| 1358 0

Tips Aman Mengubah Makanan Anjing Kesayanganmu

makanan anjing

Mengubah menu makanan anjing bukanlah hal yang dapat dilakukan sembarangan. Karena berbeda dengan kita, perubahan menu makanan pada anjing dapat memberikan dampak yang cukup besar kepadanya.

Dampak yang paling kecil adalah ia menjadi tidak mau makan, sedangkan dampak yang lebih besar perubahan menu makanan dapat mempengaruhi kesehatan si anjing.

Untuk menghindari berbagai masalah yang dapat datang ketika mengubah makanan anjing, berikut ini beberapa tips yang membuat hal ini menjadi lebih aman lagi.

Rencanakan dengan matang

Sebelum memutuskan untuk mengganti menu makan anjingmu, rencanakanlah dengan matang terlebih dahulu. Cari tahu nutrisi apa yang benar-benar anjingmu butuhkan, dan juga sesuaikan makanan dengan usia dan ukuran tubuh anjing.

Pastikan pula makanan baru yang hendak kamu beri ke anjing memiliki kualitas yang baik bagi anjingmu. Jika kamu tahu apa yang menyebabkan alergi pada anjingmu, maka pastikan pula bahwa bahan penyebab alergi tersebut tidak ada pada makanan barunya.
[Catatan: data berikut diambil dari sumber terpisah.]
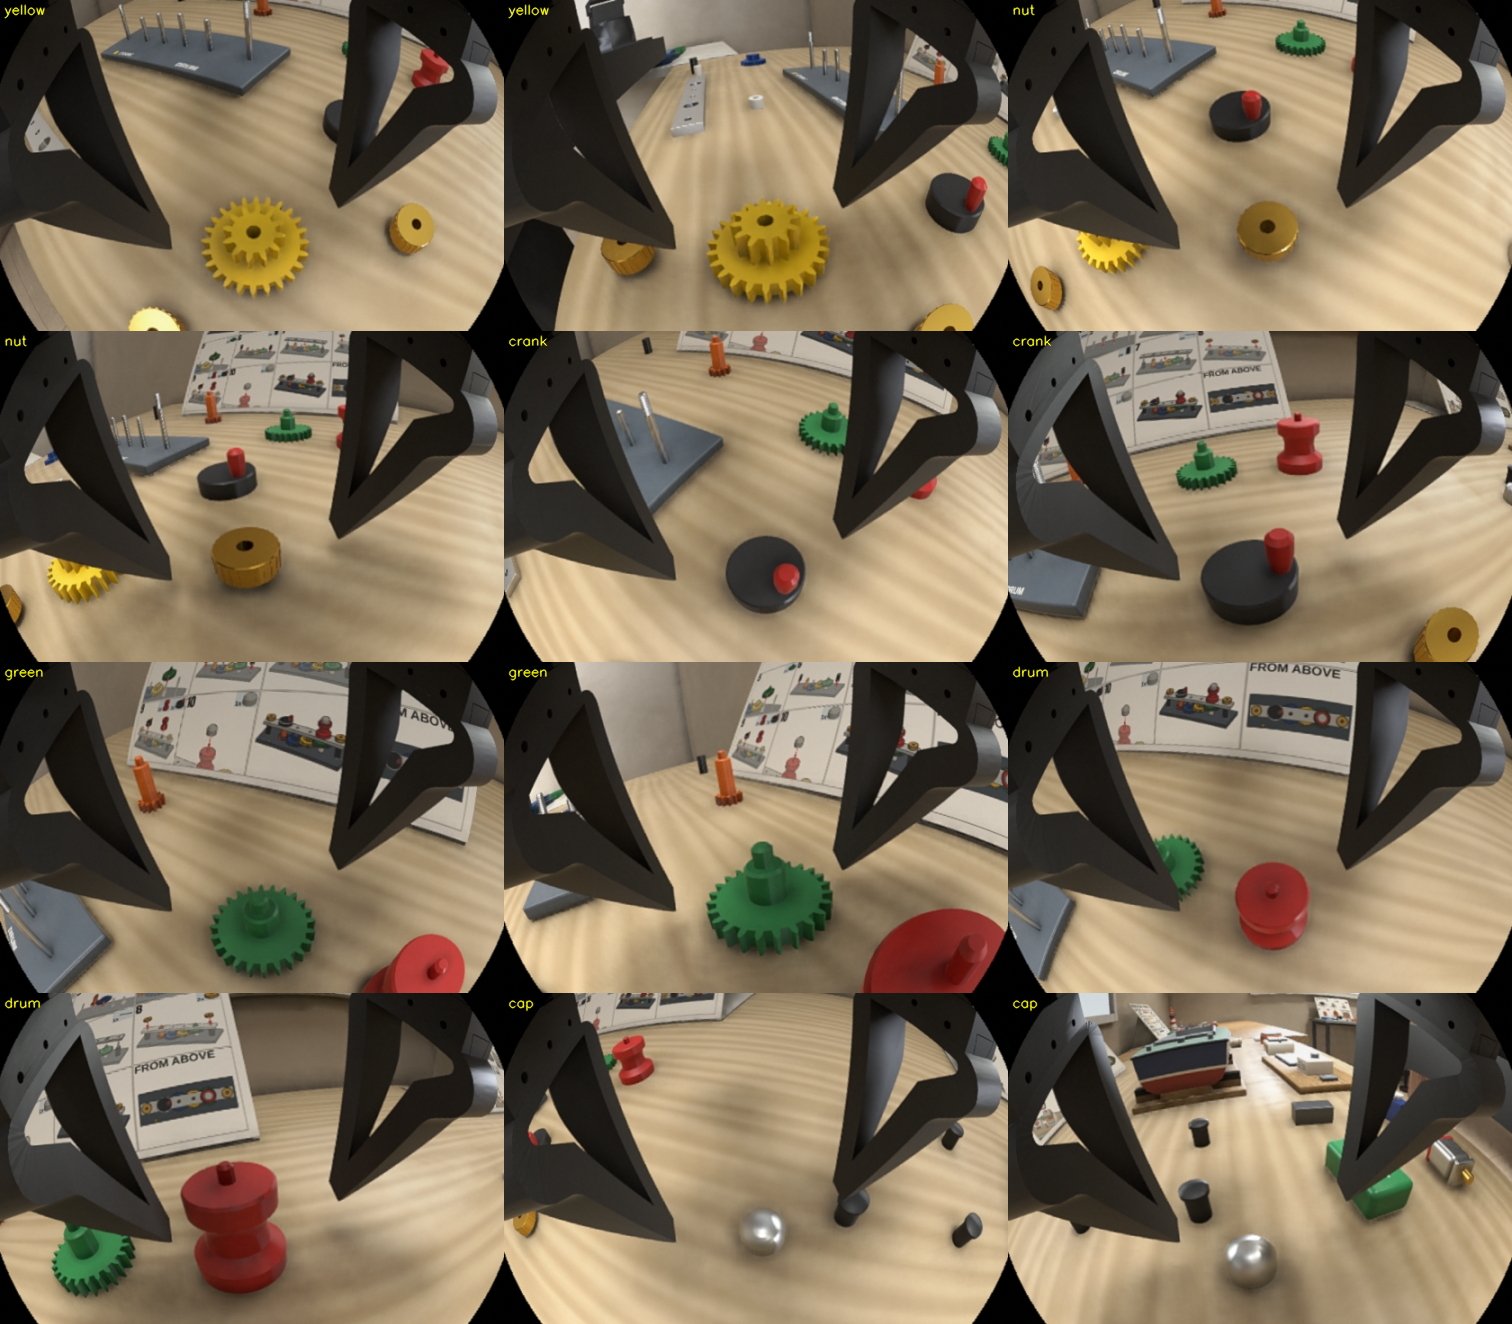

Terakhir tak perlu terlalu sibuk memilih produk makanan yang spesifik untuk ras tertentu, karena pada dasarnya hal ini tidak memiliki pengaruh yang signifikan bagi si anjing.

Jika kamu tidak yakin dalam membuat perencanaan makanan yang akan kamu beri ke anjingmu, maka kamu bisa berkonsultasi dengan dokter hewan kepercayaanmu, untuk hasil yang lebih tepercaya.

Ubah makanan anjing dengan perlahan

Proses penggantian makanan anjing pun tidak bisa dilakukan dengan tiba-tiba, karena hal ini kemungkinan besar dapat menyebabkan anjing menjadi tidak mau makan atau menyebabkan masalah pada sistem pencernaannya.

Oleh karena itu, pergantian sebaiknya dilakukan secara perlahan-lahan. Salah satu contoh skema perubahan makanan anjing misalnya:

Hari pertama: 75% makanan lama, 25% makanan baru

Hari kedua: 70% makanan lama, 30% makanan baru

Hari ketiga: 60% makanan lama, 40% makanan baru

Hari keempat: 50% makanan lama, 50% makanan baru

Hari kelima: 40% makanan lama, 60% makanan baru

Hari keenam: 25% makanan lama, 75% makanan baru

Hari ketujuh: 0% makanan lama, 100% makanan baru

Tentunya skema di atas hanyalah contoh. Kamu bisa menggunakan skema yang lain, selama perubahan makanan tetap berjalan secara perlahan-lahan.